Three years later, Zeke returns to Erinsborough to catch up with Susan and Karl, and surprise Kate Ramsay (Ashleigh Brewer) on her birthday. He is devastated when she is shot and dies. When Zeke begins acting strangely, Karl becomes determined to find out what is going on. After seeing Zeke with another guy, Karl suspects Zeke might be gay. Zeke sits Karl and Susan down to tell them that he has met someone, a girl, and they are getting married that same day. Zeke explains that his visa is running out and by getting married, he will be able to stay in England permanently. His fiancée, Victoria (Sophie Emberson-Bain), arrives to meet with Karl and Susan, who give the pair their blessing. Zeke and Victoria then marry and return to London after the ceremony.

==In other media==
In 2009, Neighbours became the first Australian series to establish Twitter accounts for its characters.
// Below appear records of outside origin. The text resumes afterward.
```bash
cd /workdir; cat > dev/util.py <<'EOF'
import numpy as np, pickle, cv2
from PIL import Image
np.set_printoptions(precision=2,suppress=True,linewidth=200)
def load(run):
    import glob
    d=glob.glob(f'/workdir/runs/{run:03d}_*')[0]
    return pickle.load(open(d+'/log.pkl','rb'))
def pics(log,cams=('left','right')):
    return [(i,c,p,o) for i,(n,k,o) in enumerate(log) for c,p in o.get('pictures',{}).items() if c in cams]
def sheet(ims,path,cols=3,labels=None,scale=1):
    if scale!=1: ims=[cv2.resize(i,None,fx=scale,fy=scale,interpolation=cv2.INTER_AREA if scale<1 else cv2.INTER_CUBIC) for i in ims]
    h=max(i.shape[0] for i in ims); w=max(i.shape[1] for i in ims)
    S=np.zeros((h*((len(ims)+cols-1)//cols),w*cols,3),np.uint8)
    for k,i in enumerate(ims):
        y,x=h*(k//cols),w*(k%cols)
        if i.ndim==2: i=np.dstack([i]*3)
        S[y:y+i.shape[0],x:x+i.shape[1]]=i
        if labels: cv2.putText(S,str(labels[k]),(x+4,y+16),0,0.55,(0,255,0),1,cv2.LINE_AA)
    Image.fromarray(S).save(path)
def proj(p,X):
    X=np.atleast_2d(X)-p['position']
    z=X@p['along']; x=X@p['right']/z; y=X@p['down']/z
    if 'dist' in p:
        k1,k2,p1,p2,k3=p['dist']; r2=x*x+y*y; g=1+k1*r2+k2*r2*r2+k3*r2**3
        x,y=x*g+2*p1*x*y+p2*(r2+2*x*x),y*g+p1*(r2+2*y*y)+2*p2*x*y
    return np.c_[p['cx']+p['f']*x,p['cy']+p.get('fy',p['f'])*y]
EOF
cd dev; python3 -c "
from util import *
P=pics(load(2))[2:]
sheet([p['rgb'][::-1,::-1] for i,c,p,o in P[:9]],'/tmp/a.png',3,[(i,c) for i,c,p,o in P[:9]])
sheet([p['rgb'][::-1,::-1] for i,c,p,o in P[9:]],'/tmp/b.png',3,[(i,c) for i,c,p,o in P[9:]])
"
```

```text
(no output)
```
Zeke was one of four characters to have an account set up, with the others being Declan, Donna and Ringo. They began sending daily updates to their fans, which are "complementary to the show's on-air storylines". FremantleMedia Enterprises vice-president of licensing Ben Liebmann said, "We thought it was a really great way to continue or allow the audience to engage with the Neighbours world off-screen". The messages are overseen by the Fremantle digital team, which is integrated with the story department of the Neighbours production team.

==Reception==
For his portrayal of Zeke, Werkmeister was nominated for Best Young Actor at the 2008 Inside Soap Awards. Conrad Walters from The Sydney Morning Herald branded the character "Zeke the Freak". Ruth Deller from entertainment website Lowculture profiled Zeke in one of her monthly columns featuring popular and unpopular soap opera characters. She called him irritating stating, "I have often stuck up for Zeke in the past whilst others have derided him. After all, losing both parents at a young age and having Katya, Rachel and Libby for sisters seem fairly good reasons for him acting like an arse. I don’t even mind the OCD storyline, though I suspect I'm in a minority there. However, even I have to concede that he's been acting like a twat lately, and mooning over Sunny, of all people, is not going to win me back around."